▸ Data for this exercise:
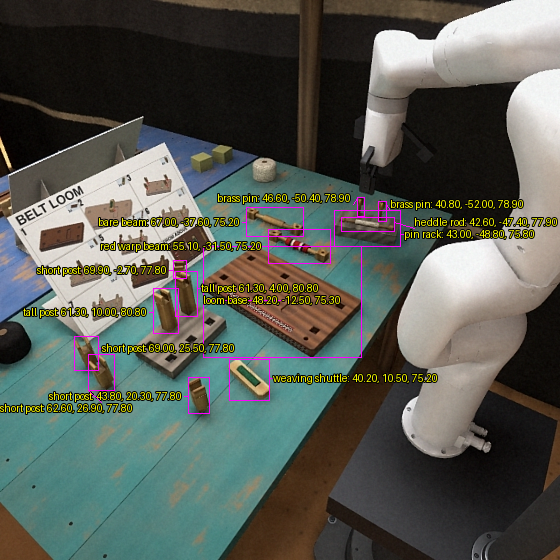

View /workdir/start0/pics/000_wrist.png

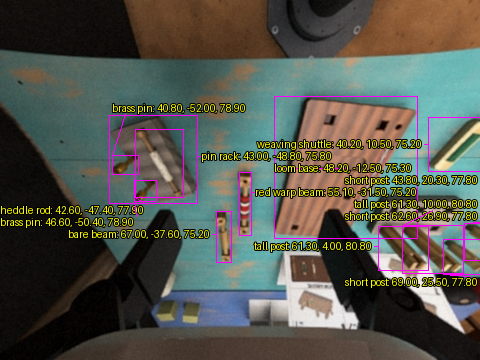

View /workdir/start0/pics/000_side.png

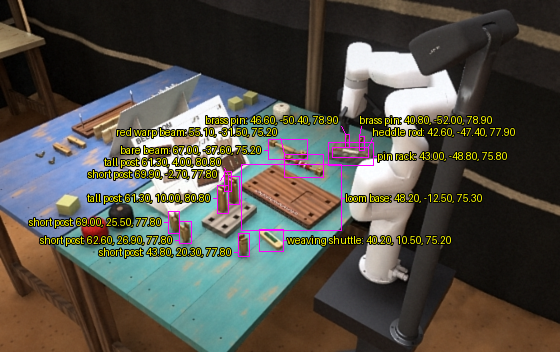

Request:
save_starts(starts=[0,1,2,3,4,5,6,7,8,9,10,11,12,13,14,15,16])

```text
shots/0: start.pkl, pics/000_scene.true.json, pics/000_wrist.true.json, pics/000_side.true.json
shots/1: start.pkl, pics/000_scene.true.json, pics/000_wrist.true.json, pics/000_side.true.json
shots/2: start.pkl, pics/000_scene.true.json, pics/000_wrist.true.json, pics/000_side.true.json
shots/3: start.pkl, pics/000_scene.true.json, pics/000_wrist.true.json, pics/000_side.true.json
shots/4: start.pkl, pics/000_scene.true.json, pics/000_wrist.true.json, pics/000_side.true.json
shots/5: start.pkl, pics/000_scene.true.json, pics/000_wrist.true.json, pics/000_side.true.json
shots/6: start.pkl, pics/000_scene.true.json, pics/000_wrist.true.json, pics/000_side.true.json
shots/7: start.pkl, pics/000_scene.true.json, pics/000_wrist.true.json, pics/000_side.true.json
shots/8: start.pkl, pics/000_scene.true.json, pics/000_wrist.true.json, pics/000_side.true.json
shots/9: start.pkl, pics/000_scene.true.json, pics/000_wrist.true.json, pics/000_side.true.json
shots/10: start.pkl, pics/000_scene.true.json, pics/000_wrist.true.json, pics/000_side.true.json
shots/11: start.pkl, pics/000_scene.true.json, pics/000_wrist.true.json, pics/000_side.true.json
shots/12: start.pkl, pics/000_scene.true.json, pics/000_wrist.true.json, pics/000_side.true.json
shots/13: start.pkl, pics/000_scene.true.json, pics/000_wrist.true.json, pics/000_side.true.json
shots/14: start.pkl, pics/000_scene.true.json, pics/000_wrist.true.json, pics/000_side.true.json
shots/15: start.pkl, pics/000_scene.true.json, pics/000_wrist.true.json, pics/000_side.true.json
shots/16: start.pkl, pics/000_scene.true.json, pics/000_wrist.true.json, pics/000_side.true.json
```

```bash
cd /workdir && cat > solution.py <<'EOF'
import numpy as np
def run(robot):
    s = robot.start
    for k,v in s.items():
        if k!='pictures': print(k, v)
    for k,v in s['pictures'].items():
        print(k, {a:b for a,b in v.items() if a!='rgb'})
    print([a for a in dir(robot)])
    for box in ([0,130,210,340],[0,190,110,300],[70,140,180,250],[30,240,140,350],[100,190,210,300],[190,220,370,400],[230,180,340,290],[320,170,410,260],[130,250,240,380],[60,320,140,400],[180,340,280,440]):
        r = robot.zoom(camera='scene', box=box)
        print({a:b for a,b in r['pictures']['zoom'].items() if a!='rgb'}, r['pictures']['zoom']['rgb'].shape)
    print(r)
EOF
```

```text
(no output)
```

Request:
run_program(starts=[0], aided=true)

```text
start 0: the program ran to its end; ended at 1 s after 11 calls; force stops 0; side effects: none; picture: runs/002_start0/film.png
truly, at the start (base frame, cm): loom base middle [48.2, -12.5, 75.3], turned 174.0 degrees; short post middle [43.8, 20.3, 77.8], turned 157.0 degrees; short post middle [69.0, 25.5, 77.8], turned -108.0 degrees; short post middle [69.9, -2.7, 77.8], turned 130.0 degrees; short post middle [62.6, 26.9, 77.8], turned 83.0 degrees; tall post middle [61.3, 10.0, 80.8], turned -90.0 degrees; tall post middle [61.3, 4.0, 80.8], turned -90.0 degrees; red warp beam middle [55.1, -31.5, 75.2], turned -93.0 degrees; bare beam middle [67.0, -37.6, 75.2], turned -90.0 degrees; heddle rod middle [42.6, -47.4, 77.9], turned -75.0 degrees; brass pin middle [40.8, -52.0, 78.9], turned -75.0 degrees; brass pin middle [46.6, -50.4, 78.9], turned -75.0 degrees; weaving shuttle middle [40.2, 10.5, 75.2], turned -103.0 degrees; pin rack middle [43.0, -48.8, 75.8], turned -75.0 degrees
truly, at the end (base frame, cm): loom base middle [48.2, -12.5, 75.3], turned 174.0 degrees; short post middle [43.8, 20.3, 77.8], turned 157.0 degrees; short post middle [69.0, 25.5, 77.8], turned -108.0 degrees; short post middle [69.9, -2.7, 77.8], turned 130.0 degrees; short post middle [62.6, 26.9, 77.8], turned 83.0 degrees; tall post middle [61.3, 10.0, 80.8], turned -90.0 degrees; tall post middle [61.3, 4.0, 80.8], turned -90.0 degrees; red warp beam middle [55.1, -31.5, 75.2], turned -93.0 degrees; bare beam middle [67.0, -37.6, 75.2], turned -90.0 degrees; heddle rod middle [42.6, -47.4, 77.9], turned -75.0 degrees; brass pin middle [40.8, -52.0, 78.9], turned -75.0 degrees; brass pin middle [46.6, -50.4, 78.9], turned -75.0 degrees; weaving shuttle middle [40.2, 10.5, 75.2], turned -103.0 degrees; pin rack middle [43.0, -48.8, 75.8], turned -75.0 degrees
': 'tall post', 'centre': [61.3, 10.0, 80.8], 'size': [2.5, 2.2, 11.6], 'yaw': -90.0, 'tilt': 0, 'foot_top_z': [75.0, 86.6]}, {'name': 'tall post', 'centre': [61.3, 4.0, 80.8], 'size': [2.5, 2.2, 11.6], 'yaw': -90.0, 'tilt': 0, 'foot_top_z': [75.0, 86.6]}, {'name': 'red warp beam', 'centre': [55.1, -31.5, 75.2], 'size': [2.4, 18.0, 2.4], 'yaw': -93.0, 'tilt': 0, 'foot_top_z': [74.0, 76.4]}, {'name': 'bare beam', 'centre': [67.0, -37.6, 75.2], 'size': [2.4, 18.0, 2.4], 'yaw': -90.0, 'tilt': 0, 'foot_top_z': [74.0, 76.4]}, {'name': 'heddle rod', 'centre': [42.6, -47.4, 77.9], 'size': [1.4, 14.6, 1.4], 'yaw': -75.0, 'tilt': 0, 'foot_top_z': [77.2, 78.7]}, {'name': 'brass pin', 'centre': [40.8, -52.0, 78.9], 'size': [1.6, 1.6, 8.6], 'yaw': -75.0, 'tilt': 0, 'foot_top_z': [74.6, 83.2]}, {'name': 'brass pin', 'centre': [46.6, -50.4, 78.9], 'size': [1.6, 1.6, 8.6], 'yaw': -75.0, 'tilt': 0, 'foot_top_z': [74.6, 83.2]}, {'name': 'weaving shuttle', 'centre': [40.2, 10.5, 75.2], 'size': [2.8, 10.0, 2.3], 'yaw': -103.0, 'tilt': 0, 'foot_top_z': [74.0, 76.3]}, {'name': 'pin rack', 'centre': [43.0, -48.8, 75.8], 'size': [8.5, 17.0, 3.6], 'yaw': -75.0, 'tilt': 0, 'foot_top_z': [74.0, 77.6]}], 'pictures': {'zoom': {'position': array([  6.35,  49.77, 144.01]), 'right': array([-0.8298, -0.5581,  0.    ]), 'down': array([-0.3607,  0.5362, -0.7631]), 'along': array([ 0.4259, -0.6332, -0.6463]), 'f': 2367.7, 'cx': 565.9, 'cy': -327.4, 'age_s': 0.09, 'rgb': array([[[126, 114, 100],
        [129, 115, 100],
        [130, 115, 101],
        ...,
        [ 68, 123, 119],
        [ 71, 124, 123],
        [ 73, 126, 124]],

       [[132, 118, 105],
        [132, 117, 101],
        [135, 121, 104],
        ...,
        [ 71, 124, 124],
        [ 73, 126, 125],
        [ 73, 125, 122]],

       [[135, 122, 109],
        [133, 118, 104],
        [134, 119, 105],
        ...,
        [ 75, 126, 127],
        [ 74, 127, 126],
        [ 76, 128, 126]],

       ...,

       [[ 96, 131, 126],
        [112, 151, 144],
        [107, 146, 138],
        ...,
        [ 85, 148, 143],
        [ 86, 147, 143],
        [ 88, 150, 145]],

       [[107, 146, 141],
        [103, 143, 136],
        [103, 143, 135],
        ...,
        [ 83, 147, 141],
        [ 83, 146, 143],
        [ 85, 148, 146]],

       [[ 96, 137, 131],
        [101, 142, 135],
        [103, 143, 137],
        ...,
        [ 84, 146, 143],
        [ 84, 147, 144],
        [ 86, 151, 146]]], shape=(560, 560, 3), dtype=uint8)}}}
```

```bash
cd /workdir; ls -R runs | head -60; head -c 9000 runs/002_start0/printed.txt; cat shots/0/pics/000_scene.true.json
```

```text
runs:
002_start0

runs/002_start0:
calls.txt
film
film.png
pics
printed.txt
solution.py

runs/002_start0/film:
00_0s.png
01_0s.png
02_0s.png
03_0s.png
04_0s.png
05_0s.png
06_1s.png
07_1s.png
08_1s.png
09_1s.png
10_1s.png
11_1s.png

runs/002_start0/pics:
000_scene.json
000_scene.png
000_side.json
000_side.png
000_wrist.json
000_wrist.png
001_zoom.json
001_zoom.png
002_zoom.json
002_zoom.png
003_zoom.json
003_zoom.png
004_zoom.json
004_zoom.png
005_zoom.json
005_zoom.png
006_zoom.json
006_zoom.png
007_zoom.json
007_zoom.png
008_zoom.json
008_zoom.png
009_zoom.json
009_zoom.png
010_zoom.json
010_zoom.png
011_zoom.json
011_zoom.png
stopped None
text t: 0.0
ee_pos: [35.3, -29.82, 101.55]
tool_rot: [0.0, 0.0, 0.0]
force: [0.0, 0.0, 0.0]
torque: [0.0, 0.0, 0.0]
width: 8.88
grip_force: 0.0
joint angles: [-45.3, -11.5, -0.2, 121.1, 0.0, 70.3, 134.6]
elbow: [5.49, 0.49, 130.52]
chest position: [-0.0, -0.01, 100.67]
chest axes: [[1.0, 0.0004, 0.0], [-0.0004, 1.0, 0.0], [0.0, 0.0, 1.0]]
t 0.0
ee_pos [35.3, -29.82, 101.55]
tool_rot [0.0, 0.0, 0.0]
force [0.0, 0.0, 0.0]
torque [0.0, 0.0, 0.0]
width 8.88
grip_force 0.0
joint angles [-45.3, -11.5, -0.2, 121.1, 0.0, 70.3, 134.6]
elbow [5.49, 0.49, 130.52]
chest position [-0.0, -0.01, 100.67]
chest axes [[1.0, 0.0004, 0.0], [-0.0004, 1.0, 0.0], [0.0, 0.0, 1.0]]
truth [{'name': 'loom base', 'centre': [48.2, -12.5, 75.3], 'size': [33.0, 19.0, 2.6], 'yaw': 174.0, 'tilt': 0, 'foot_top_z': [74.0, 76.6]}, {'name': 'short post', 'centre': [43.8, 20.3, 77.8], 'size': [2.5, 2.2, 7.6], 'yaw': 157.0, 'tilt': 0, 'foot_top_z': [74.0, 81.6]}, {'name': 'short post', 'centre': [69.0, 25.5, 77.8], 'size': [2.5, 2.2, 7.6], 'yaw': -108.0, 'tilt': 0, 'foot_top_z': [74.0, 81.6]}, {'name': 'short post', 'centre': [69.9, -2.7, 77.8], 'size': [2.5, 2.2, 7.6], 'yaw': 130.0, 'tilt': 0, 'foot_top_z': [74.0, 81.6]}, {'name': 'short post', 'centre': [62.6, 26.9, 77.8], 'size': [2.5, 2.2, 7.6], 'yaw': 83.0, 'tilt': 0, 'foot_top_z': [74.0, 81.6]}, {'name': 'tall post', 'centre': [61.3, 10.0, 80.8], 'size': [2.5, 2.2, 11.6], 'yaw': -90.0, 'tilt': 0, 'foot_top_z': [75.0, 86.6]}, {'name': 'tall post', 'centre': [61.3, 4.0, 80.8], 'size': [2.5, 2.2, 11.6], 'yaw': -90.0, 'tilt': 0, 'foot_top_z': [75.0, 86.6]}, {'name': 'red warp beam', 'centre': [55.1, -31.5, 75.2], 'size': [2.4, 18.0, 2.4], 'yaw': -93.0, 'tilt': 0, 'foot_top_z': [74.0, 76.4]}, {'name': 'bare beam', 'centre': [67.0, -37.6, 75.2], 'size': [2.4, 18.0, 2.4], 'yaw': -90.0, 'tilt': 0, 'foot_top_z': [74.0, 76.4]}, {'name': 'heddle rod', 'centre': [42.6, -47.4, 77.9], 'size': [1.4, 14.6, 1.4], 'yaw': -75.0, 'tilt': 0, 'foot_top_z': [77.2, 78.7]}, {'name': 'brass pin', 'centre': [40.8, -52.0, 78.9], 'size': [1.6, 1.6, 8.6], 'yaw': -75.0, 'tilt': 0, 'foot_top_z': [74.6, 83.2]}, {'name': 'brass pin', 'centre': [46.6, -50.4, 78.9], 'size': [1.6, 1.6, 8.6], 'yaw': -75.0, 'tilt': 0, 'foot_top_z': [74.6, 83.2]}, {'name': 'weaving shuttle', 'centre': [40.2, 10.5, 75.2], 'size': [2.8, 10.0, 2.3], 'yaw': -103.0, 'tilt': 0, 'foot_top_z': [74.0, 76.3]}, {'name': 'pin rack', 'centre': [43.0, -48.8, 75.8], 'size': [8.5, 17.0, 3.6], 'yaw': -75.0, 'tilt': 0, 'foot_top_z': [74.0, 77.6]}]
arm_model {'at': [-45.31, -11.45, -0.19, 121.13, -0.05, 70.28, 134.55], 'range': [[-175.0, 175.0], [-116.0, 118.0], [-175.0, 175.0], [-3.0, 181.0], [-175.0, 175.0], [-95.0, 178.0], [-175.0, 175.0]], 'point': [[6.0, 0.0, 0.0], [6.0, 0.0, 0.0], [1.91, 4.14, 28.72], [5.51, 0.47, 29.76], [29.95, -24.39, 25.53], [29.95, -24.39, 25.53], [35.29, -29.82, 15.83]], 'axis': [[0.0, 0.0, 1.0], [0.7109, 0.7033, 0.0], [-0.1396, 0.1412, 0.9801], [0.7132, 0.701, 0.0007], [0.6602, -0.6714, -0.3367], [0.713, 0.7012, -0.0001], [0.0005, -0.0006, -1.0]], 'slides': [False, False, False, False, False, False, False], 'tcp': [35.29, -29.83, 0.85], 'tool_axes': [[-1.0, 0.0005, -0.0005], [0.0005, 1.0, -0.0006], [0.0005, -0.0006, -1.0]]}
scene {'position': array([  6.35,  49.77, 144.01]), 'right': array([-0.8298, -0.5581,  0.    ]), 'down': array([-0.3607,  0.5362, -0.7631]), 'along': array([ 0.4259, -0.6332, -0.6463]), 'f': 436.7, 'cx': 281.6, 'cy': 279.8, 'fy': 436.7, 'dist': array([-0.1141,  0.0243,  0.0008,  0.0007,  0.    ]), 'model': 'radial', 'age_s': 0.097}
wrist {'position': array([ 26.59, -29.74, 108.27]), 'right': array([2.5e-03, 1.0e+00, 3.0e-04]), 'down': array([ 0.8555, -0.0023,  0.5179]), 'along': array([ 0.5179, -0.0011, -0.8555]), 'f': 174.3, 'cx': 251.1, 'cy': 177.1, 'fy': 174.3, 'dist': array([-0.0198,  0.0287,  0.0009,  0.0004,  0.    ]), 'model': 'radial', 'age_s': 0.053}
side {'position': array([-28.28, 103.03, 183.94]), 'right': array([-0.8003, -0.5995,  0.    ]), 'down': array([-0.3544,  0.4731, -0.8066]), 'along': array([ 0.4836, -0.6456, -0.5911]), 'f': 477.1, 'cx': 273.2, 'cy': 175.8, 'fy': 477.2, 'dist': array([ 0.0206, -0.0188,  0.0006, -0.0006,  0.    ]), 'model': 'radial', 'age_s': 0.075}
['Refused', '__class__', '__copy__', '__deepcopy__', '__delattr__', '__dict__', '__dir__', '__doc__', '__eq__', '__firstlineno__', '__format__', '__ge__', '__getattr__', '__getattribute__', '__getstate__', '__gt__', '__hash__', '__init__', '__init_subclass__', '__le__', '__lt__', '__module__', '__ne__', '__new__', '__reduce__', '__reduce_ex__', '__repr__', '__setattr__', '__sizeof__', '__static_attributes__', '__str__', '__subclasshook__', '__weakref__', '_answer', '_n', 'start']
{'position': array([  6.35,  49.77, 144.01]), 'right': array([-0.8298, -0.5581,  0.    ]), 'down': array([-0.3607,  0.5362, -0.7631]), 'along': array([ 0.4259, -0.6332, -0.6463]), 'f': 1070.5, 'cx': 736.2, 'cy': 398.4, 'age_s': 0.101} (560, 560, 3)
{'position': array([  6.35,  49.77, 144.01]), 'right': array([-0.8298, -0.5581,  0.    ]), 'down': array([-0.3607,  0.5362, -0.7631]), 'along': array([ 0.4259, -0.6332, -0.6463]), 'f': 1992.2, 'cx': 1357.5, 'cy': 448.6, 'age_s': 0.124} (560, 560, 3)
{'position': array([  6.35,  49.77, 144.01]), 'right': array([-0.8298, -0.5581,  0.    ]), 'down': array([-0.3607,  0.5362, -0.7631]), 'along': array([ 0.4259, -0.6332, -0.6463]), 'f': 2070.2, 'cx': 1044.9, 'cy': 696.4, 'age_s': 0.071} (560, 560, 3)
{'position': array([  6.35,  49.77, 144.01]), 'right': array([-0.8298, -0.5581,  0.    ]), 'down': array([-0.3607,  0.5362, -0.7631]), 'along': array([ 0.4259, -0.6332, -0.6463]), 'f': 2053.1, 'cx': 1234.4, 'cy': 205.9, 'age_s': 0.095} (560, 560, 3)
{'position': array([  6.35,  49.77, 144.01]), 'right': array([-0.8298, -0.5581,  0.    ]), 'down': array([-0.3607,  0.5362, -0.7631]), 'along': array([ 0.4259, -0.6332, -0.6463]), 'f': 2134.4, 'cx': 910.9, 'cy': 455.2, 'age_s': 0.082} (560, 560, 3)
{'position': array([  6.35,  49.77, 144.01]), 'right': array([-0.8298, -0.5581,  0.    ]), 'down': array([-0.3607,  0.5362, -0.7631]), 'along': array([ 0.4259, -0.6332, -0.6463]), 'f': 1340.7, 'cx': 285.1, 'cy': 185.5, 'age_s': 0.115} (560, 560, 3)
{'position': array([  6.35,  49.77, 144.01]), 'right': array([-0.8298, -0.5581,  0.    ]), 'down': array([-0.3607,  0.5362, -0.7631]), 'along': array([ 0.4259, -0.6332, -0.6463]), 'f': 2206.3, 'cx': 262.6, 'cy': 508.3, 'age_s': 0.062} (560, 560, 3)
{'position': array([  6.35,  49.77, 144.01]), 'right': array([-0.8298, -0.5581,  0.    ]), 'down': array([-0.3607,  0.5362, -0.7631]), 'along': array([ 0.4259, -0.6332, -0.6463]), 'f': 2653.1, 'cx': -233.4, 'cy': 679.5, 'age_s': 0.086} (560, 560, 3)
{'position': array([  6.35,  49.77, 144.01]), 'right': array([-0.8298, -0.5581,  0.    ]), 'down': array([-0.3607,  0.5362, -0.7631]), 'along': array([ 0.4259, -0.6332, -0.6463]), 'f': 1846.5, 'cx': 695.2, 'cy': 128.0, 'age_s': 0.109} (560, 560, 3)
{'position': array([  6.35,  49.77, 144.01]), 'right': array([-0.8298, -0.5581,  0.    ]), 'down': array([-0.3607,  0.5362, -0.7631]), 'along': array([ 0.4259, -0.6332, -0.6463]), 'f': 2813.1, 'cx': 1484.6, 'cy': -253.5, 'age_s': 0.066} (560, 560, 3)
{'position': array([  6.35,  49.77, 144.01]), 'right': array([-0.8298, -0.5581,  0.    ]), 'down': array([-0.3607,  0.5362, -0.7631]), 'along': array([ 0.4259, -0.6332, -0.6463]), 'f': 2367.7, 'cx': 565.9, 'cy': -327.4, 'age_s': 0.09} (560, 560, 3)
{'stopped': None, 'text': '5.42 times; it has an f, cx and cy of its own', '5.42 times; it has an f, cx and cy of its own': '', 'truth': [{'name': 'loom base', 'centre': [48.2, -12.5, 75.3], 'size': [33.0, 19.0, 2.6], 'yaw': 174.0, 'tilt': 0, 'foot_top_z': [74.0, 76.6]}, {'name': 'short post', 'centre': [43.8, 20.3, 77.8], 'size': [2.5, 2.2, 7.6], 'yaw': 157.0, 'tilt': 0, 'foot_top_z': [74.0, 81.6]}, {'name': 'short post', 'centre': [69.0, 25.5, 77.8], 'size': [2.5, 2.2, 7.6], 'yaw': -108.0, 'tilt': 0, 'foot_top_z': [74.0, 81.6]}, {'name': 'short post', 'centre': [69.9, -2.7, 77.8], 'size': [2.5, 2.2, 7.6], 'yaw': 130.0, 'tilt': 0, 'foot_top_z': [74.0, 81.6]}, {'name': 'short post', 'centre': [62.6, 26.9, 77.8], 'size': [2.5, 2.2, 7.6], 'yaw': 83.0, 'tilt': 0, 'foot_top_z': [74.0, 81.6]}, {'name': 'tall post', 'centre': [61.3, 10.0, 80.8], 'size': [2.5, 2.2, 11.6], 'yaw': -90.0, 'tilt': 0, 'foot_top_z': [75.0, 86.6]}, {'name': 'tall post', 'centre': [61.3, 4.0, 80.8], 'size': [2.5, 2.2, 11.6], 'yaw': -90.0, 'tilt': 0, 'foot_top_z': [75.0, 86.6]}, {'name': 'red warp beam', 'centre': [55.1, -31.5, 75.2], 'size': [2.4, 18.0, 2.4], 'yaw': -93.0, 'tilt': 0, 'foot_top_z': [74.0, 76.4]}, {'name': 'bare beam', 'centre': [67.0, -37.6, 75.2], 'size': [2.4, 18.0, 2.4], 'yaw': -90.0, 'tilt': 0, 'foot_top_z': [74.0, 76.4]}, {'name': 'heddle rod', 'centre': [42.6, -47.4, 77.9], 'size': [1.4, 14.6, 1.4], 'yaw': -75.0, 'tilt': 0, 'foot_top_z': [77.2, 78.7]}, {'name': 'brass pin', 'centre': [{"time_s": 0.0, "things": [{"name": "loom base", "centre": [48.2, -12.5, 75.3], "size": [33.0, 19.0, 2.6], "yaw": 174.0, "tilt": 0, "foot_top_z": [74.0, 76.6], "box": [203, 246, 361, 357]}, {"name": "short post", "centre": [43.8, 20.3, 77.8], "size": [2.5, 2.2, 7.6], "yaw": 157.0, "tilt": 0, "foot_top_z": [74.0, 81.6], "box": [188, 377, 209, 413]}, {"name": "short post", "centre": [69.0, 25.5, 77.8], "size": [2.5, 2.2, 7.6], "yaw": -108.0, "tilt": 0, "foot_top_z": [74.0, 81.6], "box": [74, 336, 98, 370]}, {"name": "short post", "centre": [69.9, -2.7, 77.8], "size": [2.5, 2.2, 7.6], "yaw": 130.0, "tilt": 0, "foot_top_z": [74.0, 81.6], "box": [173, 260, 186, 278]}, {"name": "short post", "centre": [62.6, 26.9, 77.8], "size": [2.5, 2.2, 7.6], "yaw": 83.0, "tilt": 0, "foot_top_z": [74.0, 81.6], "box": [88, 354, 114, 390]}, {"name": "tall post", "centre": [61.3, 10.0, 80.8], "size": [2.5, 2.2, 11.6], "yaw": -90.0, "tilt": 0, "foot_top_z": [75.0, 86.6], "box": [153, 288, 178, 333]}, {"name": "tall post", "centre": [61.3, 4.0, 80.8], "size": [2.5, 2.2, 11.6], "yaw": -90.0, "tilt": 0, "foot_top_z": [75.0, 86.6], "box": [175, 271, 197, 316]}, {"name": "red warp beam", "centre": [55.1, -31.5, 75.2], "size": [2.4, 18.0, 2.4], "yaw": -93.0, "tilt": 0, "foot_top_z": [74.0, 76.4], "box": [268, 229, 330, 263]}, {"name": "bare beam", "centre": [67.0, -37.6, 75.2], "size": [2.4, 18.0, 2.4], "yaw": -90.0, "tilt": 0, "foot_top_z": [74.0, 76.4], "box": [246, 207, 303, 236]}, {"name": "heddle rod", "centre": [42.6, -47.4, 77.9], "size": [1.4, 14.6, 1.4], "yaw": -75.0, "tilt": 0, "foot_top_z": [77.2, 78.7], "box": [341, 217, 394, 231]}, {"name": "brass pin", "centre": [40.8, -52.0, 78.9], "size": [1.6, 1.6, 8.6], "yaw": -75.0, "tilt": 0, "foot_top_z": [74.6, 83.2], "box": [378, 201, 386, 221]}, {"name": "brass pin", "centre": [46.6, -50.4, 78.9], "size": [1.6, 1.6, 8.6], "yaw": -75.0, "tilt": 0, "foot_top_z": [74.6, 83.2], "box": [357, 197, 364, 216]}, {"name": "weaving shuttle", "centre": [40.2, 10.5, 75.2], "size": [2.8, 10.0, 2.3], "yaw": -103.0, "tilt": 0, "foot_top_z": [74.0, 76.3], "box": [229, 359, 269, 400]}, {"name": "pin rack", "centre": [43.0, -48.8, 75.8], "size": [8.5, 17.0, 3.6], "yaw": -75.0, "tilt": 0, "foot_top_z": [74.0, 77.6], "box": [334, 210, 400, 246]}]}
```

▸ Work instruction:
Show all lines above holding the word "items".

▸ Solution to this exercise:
    for k,v in s.items():
    for k,v in s['pictures'].items():
        print(k, {a:b for a,b in v.items() if a!='rgb'})
        print({a:b for a,b in r['pictures']['zoom'].items() if a!='rgb'}, r['pictures']['zoom']['rgb'].shape)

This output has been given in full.